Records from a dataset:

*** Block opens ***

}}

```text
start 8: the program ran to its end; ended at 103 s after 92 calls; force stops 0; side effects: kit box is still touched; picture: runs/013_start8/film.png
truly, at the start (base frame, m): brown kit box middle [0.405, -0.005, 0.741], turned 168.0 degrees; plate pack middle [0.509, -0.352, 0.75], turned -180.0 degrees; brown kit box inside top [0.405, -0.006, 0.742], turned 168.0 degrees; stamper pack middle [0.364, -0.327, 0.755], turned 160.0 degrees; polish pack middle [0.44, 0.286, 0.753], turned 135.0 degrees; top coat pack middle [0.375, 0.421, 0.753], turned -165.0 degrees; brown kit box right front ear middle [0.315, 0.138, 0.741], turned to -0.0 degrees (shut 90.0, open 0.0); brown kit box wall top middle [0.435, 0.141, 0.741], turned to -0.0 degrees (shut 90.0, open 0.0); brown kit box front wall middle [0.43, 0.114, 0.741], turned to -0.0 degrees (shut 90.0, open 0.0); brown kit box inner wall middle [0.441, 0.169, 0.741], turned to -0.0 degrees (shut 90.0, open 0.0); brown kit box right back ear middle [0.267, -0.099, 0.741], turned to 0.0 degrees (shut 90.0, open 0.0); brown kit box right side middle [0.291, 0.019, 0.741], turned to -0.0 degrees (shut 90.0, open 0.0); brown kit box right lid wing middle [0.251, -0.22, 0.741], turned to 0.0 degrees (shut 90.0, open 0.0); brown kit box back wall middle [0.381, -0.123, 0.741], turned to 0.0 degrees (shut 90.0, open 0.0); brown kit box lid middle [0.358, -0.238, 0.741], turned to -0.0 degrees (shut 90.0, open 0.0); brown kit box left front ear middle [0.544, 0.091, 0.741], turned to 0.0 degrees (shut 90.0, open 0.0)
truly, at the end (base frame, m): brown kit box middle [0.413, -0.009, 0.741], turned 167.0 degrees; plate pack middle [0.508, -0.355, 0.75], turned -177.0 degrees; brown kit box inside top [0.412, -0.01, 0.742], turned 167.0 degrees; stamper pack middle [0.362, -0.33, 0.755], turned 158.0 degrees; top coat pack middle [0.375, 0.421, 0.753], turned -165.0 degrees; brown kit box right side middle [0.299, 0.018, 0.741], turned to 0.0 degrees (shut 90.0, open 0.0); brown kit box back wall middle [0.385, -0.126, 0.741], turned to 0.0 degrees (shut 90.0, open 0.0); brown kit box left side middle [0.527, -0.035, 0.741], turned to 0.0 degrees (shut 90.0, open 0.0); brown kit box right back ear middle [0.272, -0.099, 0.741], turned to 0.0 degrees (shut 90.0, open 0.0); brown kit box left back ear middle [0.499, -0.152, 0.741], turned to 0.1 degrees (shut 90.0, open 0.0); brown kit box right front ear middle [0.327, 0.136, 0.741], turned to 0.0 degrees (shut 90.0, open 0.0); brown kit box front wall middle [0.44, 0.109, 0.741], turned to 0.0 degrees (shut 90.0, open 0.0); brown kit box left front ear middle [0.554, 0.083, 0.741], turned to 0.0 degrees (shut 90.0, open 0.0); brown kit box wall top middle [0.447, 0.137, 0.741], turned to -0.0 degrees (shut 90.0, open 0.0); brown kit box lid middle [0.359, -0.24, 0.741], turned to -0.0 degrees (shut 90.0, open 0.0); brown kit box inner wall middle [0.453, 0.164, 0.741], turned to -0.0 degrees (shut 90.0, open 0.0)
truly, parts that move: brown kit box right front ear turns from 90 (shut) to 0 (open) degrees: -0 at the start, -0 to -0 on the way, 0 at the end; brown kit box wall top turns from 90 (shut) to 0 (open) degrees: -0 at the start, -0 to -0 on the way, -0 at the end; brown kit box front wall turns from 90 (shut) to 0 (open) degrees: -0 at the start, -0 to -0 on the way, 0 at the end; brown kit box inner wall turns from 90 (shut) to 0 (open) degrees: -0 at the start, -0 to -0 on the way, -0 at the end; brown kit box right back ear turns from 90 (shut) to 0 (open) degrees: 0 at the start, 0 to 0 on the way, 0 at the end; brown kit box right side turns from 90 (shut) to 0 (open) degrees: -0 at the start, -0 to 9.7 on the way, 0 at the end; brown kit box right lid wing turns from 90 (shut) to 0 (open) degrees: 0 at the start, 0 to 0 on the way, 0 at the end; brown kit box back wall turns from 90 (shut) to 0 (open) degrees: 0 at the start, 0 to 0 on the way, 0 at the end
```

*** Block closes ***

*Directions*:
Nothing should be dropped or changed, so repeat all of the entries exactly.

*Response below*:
}}

```text
start 8: the program ran to its end; ended at 103 s after 92 calls; force stops 0; side effects: kit box is still touched; picture: runs/013_start8/film.png
truly, at the start (base frame, m): brown kit box middle [0.405, -0.005, 0.741], turned 168.0 degrees; plate pack middle [0.509, -0.352, 0.75], turned -180.0 degrees; brown kit box inside top [0.405, -0.006, 0.742], turned 168.0 degrees; stamper pack middle [0.364, -0.327, 0.755], turned 160.0 degrees; polish pack middle [0.44, 0.286, 0.753], turned 135.0 degrees; top coat pack middle [0.375, 0.421, 0.753], turned -165.0 degrees; brown kit box right front ear middle [0.315, 0.138, 0.741], turned to -0.0 degrees (shut 90.0, open 0.0); brown kit box wall top middle [0.435, 0.141, 0.741], turned to -0.0 degrees (shut 90.0, open 0.0); brown kit box front wall middle [0.43, 0.114, 0.741], turned to -0.0 degrees (shut 90.0, open 0.0); brown kit box inner wall middle [0.441, 0.169, 0.741], turned to -0.0 degrees (shut 90.0, open 0.0); brown kit box right back ear middle [0.267, -0.099, 0.741], turned to 0.0 degrees (shut 90.0, open 0.0); brown kit box right side middle [0.291, 0.019, 0.741], turned to -0.0 degrees (shut 90.0, open 0.0); brown kit box right lid wing middle [0.251, -0.22, 0.741], turned to 0.0 degrees (shut 90.0, open 0.0); brown kit box back wall middle [0.381, -0.123, 0.741], turned to 0.0 degrees (shut 90.0, open 0.0); brown kit box lid middle [0.358, -0.238, 0.741], turned to -0.0 degrees (shut 90.0, open 0.0); brown kit box left front ear middle [0.544, 0.091, 0.741], turned to 0.0 degrees (shut 90.0, open 0.0)
truly, at the end (base frame, m): brown kit box middle [0.413, -0.009, 0.741], turned 167.0 degrees; plate pack middle [0.508, -0.355, 0.75], turned -177.0 degrees; brown kit box inside top [0.412, -0.01, 0.742], turned 167.0 degrees; stamper pack middle [0.362, -0.33, 0.755], turned 158.0 degrees; top coat pack middle [0.375, 0.421, 0.753], turned -165.0 degrees; brown kit box right side middle [0.299, 0.018, 0.741], turned to 0.0 degrees (shut 90.0, open 0.0); brown kit box back wall middle [0.385, -0.126, 0.741], turned to 0.0 degrees (shut 90.0, open 0.0); brown kit box left side middle [0.527, -0.035, 0.741], turned to 0.0 degrees (shut 90.0, open 0.0); brown kit box right back ear middle [0.272, -0.099, 0.741], turned to 0.0 degrees (shut 90.0, open 0.0); brown kit box left back ear middle [0.499, -0.152, 0.741], turned to 0.1 degrees (shut 90.0, open 0.0); brown kit box right front ear middle [0.327, 0.136, 0.741], turned to 0.0 degrees (shut 90.0, open 0.0); brown kit box front wall middle [0.44, 0.109, 0.741], turned to 0.0 degrees (shut 90.0, open 0.0); brown kit box left front ear middle [0.554, 0.083, 0.741], turned to 0.0 degrees (shut 90.0, open 0.0); brown kit box wall top middle [0.447, 0.137, 0.741], turned to -0.0 degrees (shut 90.0, open 0.0); brown kit box lid middle [0.359, -0.24, 0.741], turned to -0.0 degrees (shut 90.0, open 0.0); brown kit box inner wall middle [0.453, 0.164, 0.741], turned to -0.0 degrees (shut 90.0, open 0.0)
truly, parts that move: brown kit box right front ear turns from 90 (shut) to 0 (open) degrees: -0 at the start, -0 to -0 on the way, 0 at the end; brown kit box wall top turns from 90 (shut) to 0 (open) degrees: -0 at the start, -0 to -0 on the way, -0 at the end; brown kit box front wall turns from 90 (shut) to 0 (open) degrees: -0 at the start, -0 to -0 on the way, 0 at the end; brown kit box inner wall turns from 90 (shut) to 0 (open) degrees: -0 at the start, -0 to -0 on the way, -0 at the end; brown kit box right back ear turns from 90 (shut) to 0 (open) degrees: 0 at the start, 0 to 0 on the way, 0 at the end; brown kit box right side turns from 90 (shut) to 0 (open) degrees: -0 at the start, -0 to 9.7 on the way, 0 at the end; brown kit box right lid wing turns from 90 (shut) to 0 (open) degrees: 0 at the start, 0 to 0 on the way, 0 at the end; brown kit box back wall turns from 90 (shut) to 0 (open) degrees: 0 at the start, 0 to 0 on the way, 0 at the end
```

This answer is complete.